As the Network for Southern Economic Mobility has noted, more than 50 percent of Americans living in high-poverty communities are in the South. Poverty rates are higher in the South, with one quarter of children living in poverty, as opposed to the national average of one-fifth, according to the Children’s Defense Fund. Based on federal data, Florida is the only Southern state whose minimum wage exceeds the federal lower limit of $7.25. Red states, particularly the Southern states, depend more on government than blue states. For example, a 50-state data analysis from WalletHub found that Mississippi receives about $3 for every $1 it pays in federal taxes, while Alabama and Louisiana receive slightly more than $3. Florida receives over $4.50 from the federal government for every dollar it sends to the IRS, and South Carolina receives $7.87. Yet, the former Jim Crow states tend to eschew government the most and treat their people the worst regarding health coverage, education and other measures.

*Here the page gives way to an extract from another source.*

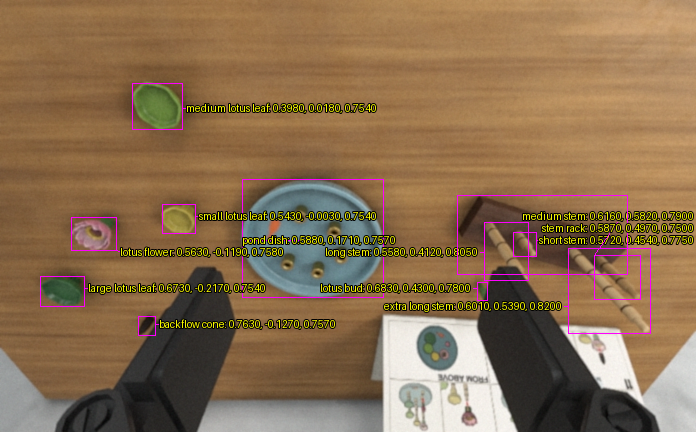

The deeply impoverished in the urban centers of the Deep South find themselves out of luck and with nowhere to turn in a region where unemployment is already high and wages are low. As The Washington Post reported in 2015, the poor have been pushed out of the center of metropolitan areas and away from employment due to the rising cost of real estate and harmful government policies. Cash-assistance programs and other social safety-net measures have been decimated and the Southern poor are more likely to be single parents with no help, as five of the six states with the highest percentage of single parents are in the Deep South. Often displaced from the center of town, they rely more on public transportation, which is of the worst quality in the nation. White Southern Republicans oppose mass transit systems, keeping low income and Black people entrenched in poverty with little opportunity for advancement. Opposition to spending for infrastructure, social services and other initiatives reflects a Republican mindset against government programs under the assumption they will help Black people.

Source: USDA

The legacy of racial and economic inequality that plagues the South to this day is a testament to the enduring presence of slavery and Jim Crow segregation and a system built on the dehumanization and exploitation of Black people and the accumulation of white wealth. The South has had hundreds of years to normalize the inequality and desensitize itself to the injustices inflicted upon those of African descent, as its white elites have thwarted any attempts at unity between Black and white working-class folks.

As Alyson Zandt wrote in “Facing South,” what is wrong with the South is what is wrong with America. “What went wrong is centuries of enslavement and systemic discrimination that resulted in the immense disparities we see today — but most news stories don’t capture that context,” she said. “Our region’s history of economic dependence on free, forced labor, and then later on cheap, exploitative labor, meant there were minimal opportunities for wealth creation for those outside the economic elite, and particularly for people of color, and there has been unequal investment in community resources that are beneficial to the entire population, like schools, transportation and health care.” Even in the absence of legalized racial segregation, segregation in the South is maintained along highly demarcated lines of poverty and affluence, which are, in turn, color coded.

This is why inequality remains endemic in the South, as many Black people are left behind in the booming economy, unable to share in its fruits. Systems of oppression will continue to do what they know.